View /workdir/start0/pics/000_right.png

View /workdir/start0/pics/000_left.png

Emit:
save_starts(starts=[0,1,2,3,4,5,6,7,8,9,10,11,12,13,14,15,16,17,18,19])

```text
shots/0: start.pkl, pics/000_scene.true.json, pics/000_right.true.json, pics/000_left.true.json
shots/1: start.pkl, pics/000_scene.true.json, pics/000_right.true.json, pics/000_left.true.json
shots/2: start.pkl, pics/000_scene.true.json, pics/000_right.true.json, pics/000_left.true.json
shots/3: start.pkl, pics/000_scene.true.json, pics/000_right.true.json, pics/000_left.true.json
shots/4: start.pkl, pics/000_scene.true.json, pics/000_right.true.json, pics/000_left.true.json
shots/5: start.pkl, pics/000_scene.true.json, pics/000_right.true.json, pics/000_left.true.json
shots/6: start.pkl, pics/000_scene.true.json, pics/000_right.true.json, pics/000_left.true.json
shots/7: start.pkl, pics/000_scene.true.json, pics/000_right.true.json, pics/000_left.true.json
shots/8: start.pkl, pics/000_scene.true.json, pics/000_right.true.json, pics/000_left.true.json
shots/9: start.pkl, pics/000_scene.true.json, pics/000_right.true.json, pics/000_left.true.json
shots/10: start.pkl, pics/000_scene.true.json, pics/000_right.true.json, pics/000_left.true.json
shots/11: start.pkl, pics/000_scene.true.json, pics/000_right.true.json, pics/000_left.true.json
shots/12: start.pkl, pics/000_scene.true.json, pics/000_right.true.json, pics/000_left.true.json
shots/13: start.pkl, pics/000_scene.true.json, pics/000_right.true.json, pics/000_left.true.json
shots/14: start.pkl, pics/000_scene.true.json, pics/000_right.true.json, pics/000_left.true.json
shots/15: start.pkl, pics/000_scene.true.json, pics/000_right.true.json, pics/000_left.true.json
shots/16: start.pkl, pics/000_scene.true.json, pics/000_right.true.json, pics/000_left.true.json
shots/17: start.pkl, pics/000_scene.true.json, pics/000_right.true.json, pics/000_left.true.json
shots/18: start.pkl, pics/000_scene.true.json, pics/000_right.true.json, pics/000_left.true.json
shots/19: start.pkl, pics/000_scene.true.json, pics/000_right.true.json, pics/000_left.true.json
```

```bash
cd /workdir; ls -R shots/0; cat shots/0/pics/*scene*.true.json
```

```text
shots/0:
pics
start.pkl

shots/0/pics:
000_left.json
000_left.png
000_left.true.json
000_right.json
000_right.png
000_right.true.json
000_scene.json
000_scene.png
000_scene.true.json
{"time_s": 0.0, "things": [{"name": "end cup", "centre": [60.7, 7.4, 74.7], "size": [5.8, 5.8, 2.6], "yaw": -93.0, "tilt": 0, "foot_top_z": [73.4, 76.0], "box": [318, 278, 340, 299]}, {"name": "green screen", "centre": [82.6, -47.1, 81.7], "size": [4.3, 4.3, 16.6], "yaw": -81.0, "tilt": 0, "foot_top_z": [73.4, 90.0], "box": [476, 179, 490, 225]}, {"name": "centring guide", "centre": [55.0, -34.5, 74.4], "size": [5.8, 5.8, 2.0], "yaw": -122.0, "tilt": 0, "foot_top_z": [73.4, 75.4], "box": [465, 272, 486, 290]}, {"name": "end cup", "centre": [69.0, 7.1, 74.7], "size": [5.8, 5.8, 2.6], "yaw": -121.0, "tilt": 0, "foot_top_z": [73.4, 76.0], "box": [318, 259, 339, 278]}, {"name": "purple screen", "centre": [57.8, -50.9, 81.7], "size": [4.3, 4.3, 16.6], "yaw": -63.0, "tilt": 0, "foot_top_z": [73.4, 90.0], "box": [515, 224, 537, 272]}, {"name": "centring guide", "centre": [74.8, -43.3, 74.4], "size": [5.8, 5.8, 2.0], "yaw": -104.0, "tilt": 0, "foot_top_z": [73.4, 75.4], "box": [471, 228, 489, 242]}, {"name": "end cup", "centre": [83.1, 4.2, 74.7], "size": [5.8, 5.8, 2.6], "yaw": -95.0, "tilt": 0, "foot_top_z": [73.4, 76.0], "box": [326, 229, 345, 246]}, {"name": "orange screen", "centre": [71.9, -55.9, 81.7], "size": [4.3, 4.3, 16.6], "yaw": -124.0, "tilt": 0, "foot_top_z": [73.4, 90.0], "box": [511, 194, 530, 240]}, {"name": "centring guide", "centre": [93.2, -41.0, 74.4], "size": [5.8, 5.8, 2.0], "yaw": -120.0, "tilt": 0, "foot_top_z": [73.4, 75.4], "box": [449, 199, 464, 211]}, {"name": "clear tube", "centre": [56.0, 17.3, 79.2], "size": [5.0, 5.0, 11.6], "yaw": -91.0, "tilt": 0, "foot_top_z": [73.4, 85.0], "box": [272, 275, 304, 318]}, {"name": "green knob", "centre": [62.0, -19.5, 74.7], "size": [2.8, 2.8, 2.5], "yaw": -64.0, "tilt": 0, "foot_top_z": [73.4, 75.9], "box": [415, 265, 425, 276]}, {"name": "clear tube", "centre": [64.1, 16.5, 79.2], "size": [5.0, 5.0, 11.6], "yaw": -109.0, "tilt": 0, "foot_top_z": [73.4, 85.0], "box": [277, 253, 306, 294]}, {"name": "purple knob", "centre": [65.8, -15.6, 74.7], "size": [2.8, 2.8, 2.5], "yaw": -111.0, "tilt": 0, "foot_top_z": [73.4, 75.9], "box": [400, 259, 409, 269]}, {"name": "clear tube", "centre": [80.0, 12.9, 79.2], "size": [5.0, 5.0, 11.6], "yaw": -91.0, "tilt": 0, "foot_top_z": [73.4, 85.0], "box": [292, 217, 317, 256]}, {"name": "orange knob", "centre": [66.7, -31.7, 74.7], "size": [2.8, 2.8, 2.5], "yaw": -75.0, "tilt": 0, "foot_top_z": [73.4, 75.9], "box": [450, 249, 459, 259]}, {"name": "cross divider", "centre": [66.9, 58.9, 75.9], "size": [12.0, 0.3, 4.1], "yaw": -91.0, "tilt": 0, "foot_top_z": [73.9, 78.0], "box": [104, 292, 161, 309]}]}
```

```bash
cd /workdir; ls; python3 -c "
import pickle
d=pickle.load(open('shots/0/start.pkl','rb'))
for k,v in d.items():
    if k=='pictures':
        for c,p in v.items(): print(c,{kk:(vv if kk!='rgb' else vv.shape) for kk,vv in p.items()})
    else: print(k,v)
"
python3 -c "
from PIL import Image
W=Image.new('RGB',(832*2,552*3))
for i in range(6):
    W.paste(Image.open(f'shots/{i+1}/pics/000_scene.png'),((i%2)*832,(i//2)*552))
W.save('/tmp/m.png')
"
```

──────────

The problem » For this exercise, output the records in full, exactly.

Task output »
View /workdir/start0/pics/000_right.png

View /workdir/start0/pics/000_left.png

Emit:
save_starts(starts=[0,1,2,3,4,5,6,7,8,9,10,11,12,13,14,15,16,17,18,19])

```text
shots/0: start.pkl, pics/000_scene.true.json, pics/000_right.true.json, pics/000_left.true.json
shots/1: start.pkl, pics/000_scene.true.json, pics/000_right.true.json, pics/000_left.true.json
shots/2: start.pkl, pics/000_scene.true.json, pics/000_right.true.json, pics/000_left.true.json
shots/3: start.pkl, pics/000_scene.true.json, pics/000_right.true.json, pics/000_left.true.json
shots/4: start.pkl, pics/000_scene.true.json, pics/000_right.true.json, pics/000_left.true.json
shots/5: start.pkl, pics/000_scene.true.json, pics/000_right.true.json, pics/000_left.true.json
shots/6: start.pkl, pics/000_scene.true.json, pics/000_right.true.json, pics/000_left.true.json
shots/7: start.pkl, pics/000_scene.true.json, pics/000_right.true.json, pics/000_left.true.json
shots/8: start.pkl, pics/000_scene.true.json, pics/000_right.true.json, pics/000_left.true.json
shots/9: start.pkl, pics/000_scene.true.json, pics/000_right.true.json, pics/000_left.true.json
shots/10: start.pkl, pics/000_scene.true.json, pics/000_right.true.json, pics/000_left.true.json
shots/11: start.pkl, pics/000_scene.true.json, pics/000_right.true.json, pics/000_left.true.json
shots/12: start.pkl, pics/000_scene.true.json, pics/000_right.true.json, pics/000_left.true.json
shots/13: start.pkl, pics/000_scene.true.json, pics/000_right.true.json, pics/000_left.true.json
shots/14: start.pkl, pics/000_scene.true.json, pics/000_right.true.json, pics/000_left.true.json
shots/15: start.pkl, pics/000_scene.true.json, pics/000_right.true.json, pics/000_left.true.json
shots/16: start.pkl, pics/000_scene.true.json, pics/000_right.true.json, pics/000_left.true.json
shots/17: start.pkl, pics/000_scene.true.json, pics/000_right.true.json, pics/000_left.true.json
shots/18: start.pkl, pics/000_scene.true.json, pics/000_right.true.json, pics/000_left.true.json
shots/19: start.pkl, pics/000_scene.true.json, pics/000_right.true.json, pics/000_left.true.json
```

```bash
cd /workdir; ls -R shots/0; cat shots/0/pics/*scene*.true.json
```

```text
shots/0:
pics
start.pkl

shots/0/pics:
000_left.json
000_left.png
000_left.true.json
000_right.json
000_right.png
000_right.true.json
000_scene.json
000_scene.png
000_scene.true.json
{"time_s": 0.0, "things": [{"name": "end cup", "centre": [60.7, 7.4, 74.7], "size": [5.8, 5.8, 2.6], "yaw": -93.0, "tilt": 0, "foot_top_z": [73.4, 76.0], "box": [318, 278, 340, 299]}, {"name": "green screen", "centre": [82.6, -47.1, 81.7], "size": [4.3, 4.3, 16.6], "yaw": -81.0, "tilt": 0, "foot_top_z": [73.4, 90.0], "box": [476, 179, 490, 225]}, {"name": "centring guide", "centre": [55.0, -34.5, 74.4], "size": [5.8, 5.8, 2.0], "yaw": -122.0, "tilt": 0, "foot_top_z": [73.4, 75.4], "box": [465, 272, 486, 290]}, {"name": "end cup", "centre": [69.0, 7.1, 74.7], "size": [5.8, 5.8, 2.6], "yaw": -121.0, "tilt": 0, "foot_top_z": [73.4, 76.0], "box": [318, 259, 339, 278]}, {"name": "purple screen", "centre": [57.8, -50.9, 81.7], "size": [4.3, 4.3, 16.6], "yaw": -63.0, "tilt": 0, "foot_top_z": [73.4, 90.0], "box": [515, 224, 537, 272]}, {"name": "centring guide", "centre": [74.8, -43.3, 74.4], "size": [5.8, 5.8, 2.0], "yaw": -104.0, "tilt": 0, "foot_top_z": [73.4, 75.4], "box": [471, 228, 489, 242]}, {"name": "end cup", "centre": [83.1, 4.2, 74.7], "size": [5.8, 5.8, 2.6], "yaw": -95.0, "tilt": 0, "foot_top_z": [73.4, 76.0], "box": [326, 229, 345, 246]}, {"name": "orange screen", "centre": [71.9, -55.9, 81.7], "size": [4.3, 4.3, 16.6], "yaw": -124.0, "tilt": 0, "foot_top_z": [73.4, 90.0], "box": [511, 194, 530, 240]}, {"name": "centring guide", "centre": [93.2, -41.0, 74.4], "size": [5.8, 5.8, 2.0], "yaw": -120.0, "tilt": 0, "foot_top_z": [73.4, 75.4], "box": [449, 199, 464, 211]}, {"name": "clear tube", "centre": [56.0, 17.3, 79.2], "size": [5.0, 5.0, 11.6], "yaw": -91.0, "tilt": 0, "foot_top_z": [73.4, 85.0], "box": [272, 275, 304, 318]}, {"name": "green knob", "centre": [62.0, -19.5, 74.7], "size": [2.8, 2.8, 2.5], "yaw": -64.0, "tilt": 0, "foot_top_z": [73.4, 75.9], "box": [415, 265, 425, 276]}, {"name": "clear tube", "centre": [64.1, 16.5, 79.2], "size": [5.0, 5.0, 11.6], "yaw": -109.0, "tilt": 0, "foot_top_z": [73.4, 85.0], "box": [277, 253, 306, 294]}, {"name": "purple knob", "centre": [65.8, -15.6, 74.7], "size": [2.8, 2.8, 2.5], "yaw": -111.0, "tilt": 0, "foot_top_z": [73.4, 75.9], "box": [400, 259, 409, 269]}, {"name": "clear tube", "centre": [80.0, 12.9, 79.2], "size": [5.0, 5.0, 11.6], "yaw": -91.0, "tilt": 0, "foot_top_z": [73.4, 85.0], "box": [292, 217, 317, 256]}, {"name": "orange knob", "centre": [66.7, -31.7, 74.7], "size": [2.8, 2.8, 2.5], "yaw": -75.0, "tilt": 0, "foot_top_z": [73.4, 75.9], "box": [450, 249, 459, 259]}, {"name": "cross divider", "centre": [66.9, 58.9, 75.9], "size": [12.0, 0.3, 4.1], "yaw": -91.0, "tilt": 0, "foot_top_z": [73.9, 78.0], "box": [104, 292, 161, 309]}]}
```

```bash
cd /workdir; ls; python3 -c "
import pickle
d=pickle.load(open('shots/0/start.pkl','rb'))
for k,v in d.items():
    if k=='pictures':
        for c,p in v.items(): print(c,{kk:(vv if kk!='rgb' else vv.shape) for kk,vv in p.items()})
    else: print(k,v)
"
python3 -c "
from PIL import Image
W=Image.new('RGB',(832*2,552*3))
for i in range(6):
    W.paste(Image.open(f'shots/{i+1}/pics/000_scene.png'),((i%2)*832,(i//2)*552))
W.save('/tmp/m.png')
"
```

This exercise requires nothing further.